Второй всадник перегнулся в седле и отвесил Эйвери пощечину. Превосходный удар, от которого остался белый отпечаток руки на красной щеке.
— Так кто судья? — спросил худощавый седой мужчина с цепким взглядом.
— Судья — Арка, выборщик Джон. — Эйвери, проталкивая слова сквозь стиснутые зубы, сердито взглянул на меня так, будто это моя рука отпечаталась на его лице.
— Арка. — Выборщик Джон кивнул, переводя взгляд с одного мужчины на другого. — Судья — Арка. Не ты, не я. Арка говорит за небеса. — Он проехал между нами. — И если этот человек или этот мальчишка — Выбранные, они станут вашими братьями!
***
И вот мы идем вдвоем, промокшие, замерзшие, избитые. Идем в гору, на суд, связанные и подгоняемые дубинкой Эйвери, а остальные четверо следят, чтобы мы не сделали и шага в сторону.
Опустив голову, я осторожно делаю каждый шаг, дождь струится с моих черных волос. Я размышляю об этой их Арке, ломая голову, как Арка может судить и что она может сказать. По всей видимости, ее слова имеют власть. Такую большую, что она удерживает разрозненную банду выборщика Джона вместе и заставляет подчиняться ему.
— Если ты окажешься Выбранным, то будешь ездить со мной, — сказал он.

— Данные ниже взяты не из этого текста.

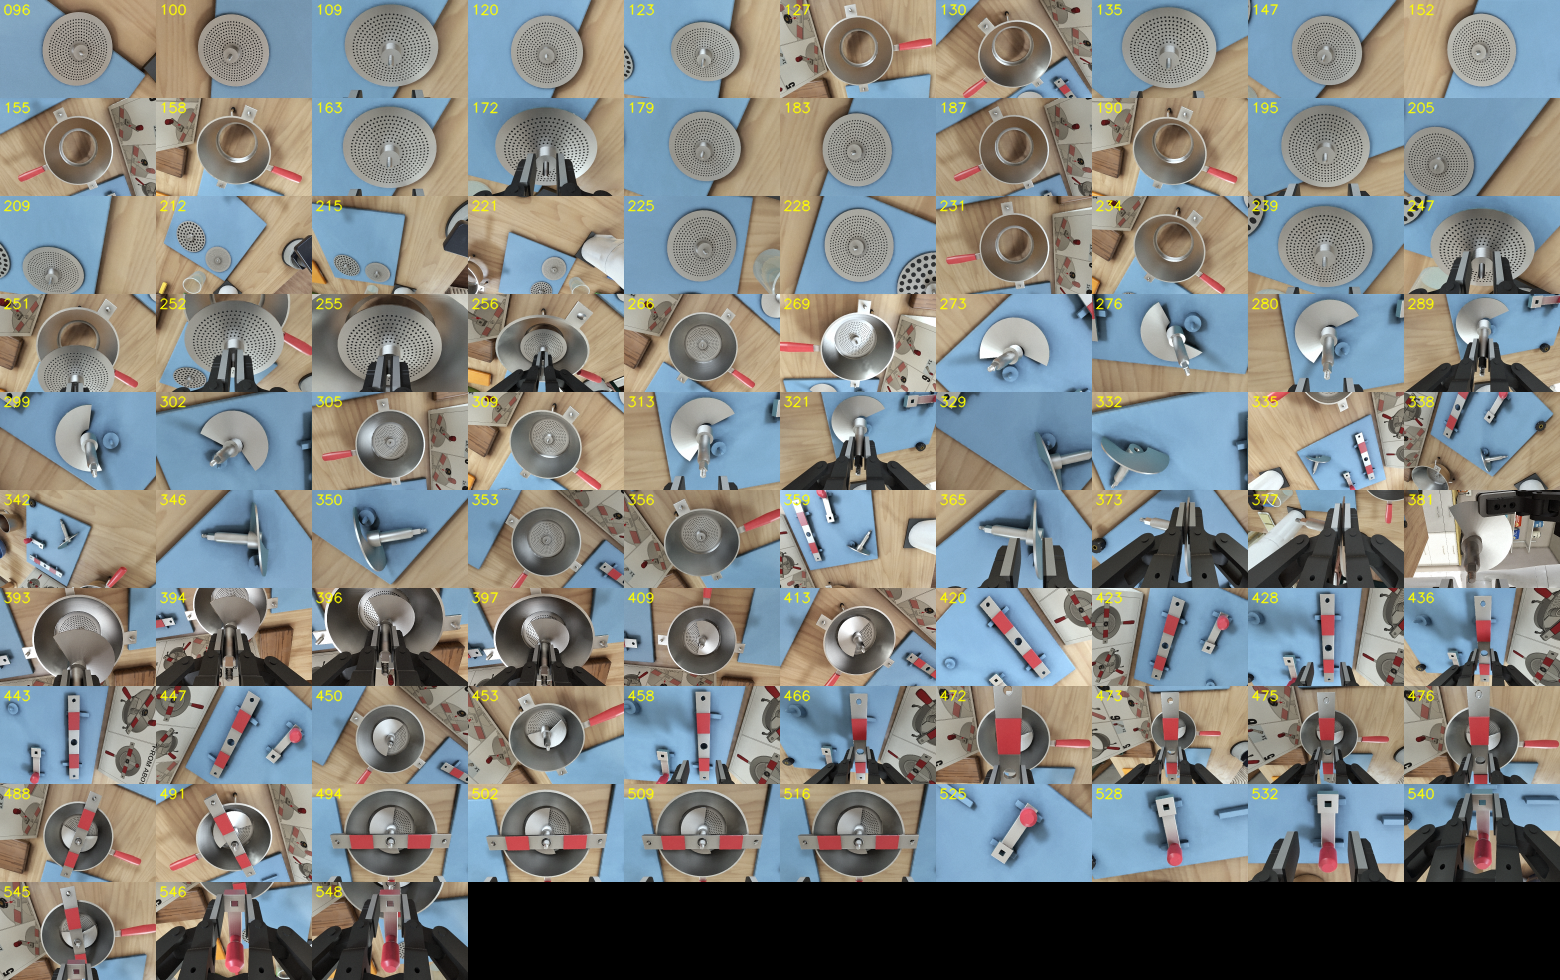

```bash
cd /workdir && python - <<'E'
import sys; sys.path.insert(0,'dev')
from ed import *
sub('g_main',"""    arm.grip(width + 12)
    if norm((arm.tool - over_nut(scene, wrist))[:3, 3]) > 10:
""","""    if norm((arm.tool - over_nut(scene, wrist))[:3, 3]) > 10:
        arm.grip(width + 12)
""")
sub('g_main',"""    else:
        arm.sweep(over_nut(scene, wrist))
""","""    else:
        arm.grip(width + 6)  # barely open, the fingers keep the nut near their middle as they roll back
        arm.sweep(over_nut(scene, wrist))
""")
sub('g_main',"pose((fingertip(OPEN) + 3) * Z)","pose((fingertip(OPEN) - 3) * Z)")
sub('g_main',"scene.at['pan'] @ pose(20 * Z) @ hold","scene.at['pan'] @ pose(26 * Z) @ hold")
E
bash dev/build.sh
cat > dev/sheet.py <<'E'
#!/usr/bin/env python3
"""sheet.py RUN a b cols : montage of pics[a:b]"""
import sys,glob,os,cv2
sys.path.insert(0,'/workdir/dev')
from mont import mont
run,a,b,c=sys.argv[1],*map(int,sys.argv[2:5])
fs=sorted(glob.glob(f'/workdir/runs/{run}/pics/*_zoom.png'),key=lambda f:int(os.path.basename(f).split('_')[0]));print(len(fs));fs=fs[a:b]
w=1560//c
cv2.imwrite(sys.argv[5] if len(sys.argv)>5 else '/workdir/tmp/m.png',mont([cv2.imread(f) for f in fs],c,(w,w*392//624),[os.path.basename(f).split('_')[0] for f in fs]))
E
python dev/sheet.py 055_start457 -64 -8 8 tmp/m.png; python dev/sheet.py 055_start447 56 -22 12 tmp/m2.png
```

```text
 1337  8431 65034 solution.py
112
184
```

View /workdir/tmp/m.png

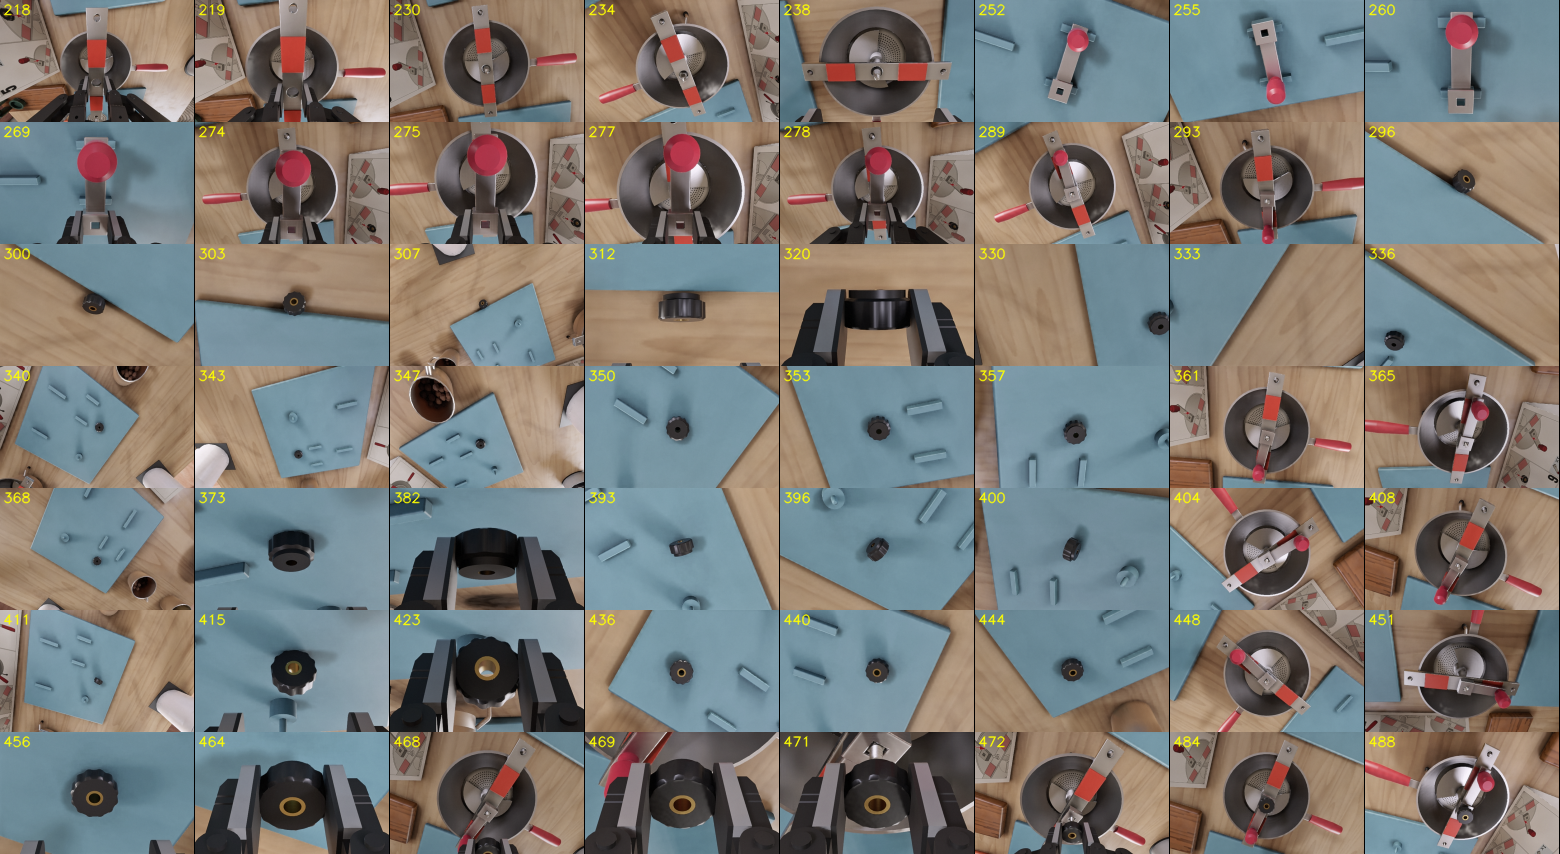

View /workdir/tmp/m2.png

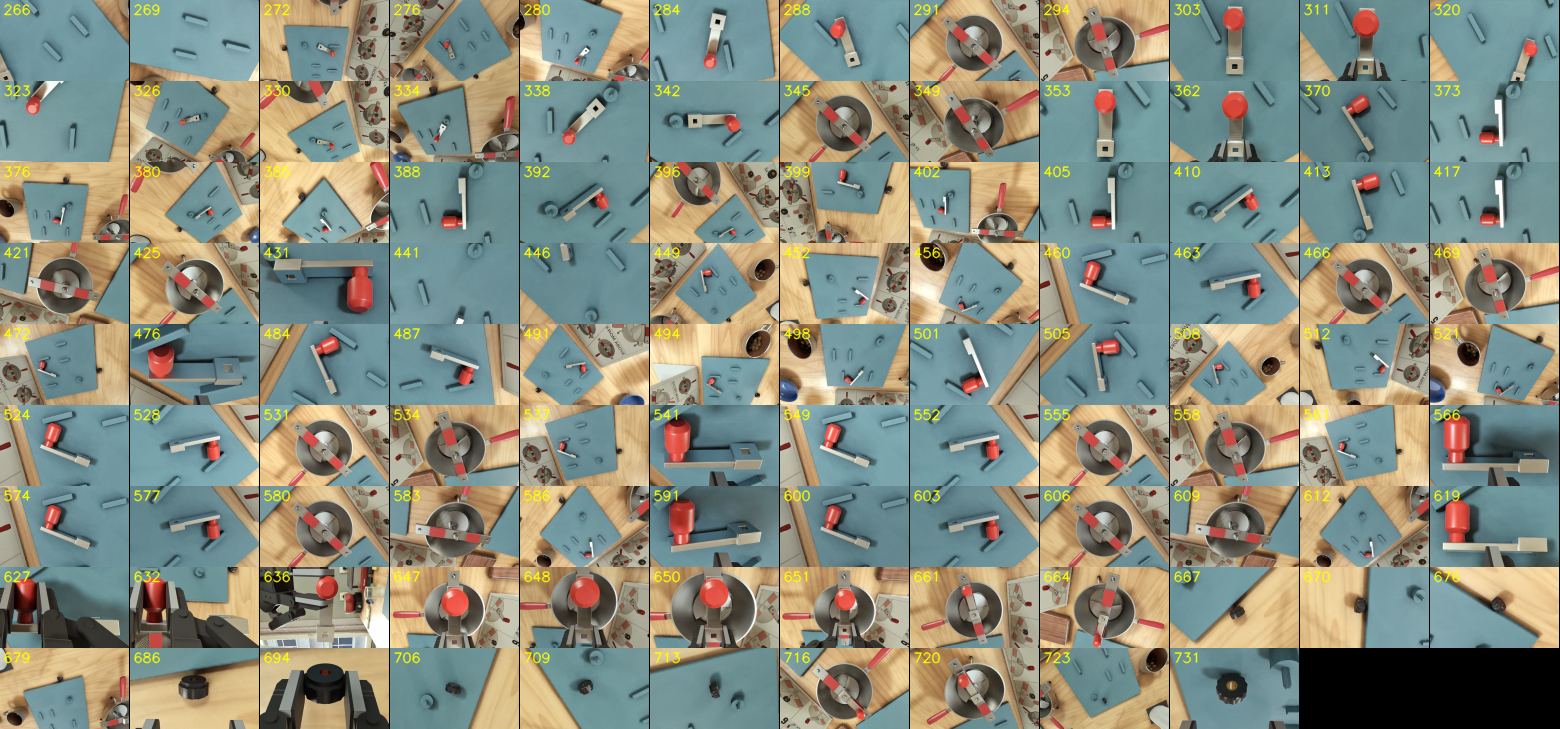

— А если нет? — пробасил нубанец.
— Не будешь.
Вот и все, что требовалось для того, чтобы стать одним из знаменитых своей преданностью и дисциплиной Выбранных — тех, кто внушал страх всем северным графствам Орланта. Людей хватали без разбора прямо на дороге и тайно судили, не руководствуясь ничем, кроме одобрения некой Арки, которая, без сомнения, является реликвией Зодчих, непостижимой игрушкой, которая пережила войну.
***
Вода сбегает ручьями между моих сапог, окрашивая их потертую кожу черным.
— Черт!
Крик Эйвери переходит во что-то нечленораздельное, когда он поскальзывается и начинает падать. Ему не помогает даже дубинка. Он распластывается на склоне холма и мгновение лежит, не понимая, что случилось. Когда же он начинает подниматься, я прыгаю вперед и, перенеся весь свой вес на колено, наваливаюсь ему сзади на шею. Звук ломаемого позвоночника растворяется в дожде. Упершись связанными руками в его спину, мне удается встать раньше, чем остальные успевают добраться до меня. Эйвери не встает, не двигается и не стонет.
Чьи-то грубые руки тащат меня назад, лезвие у моего горла холоднее, чем ветер. Джон стоит передо мной, в его остекленевших глазах, непривычных к подобным эмоциям, намек на потрясение.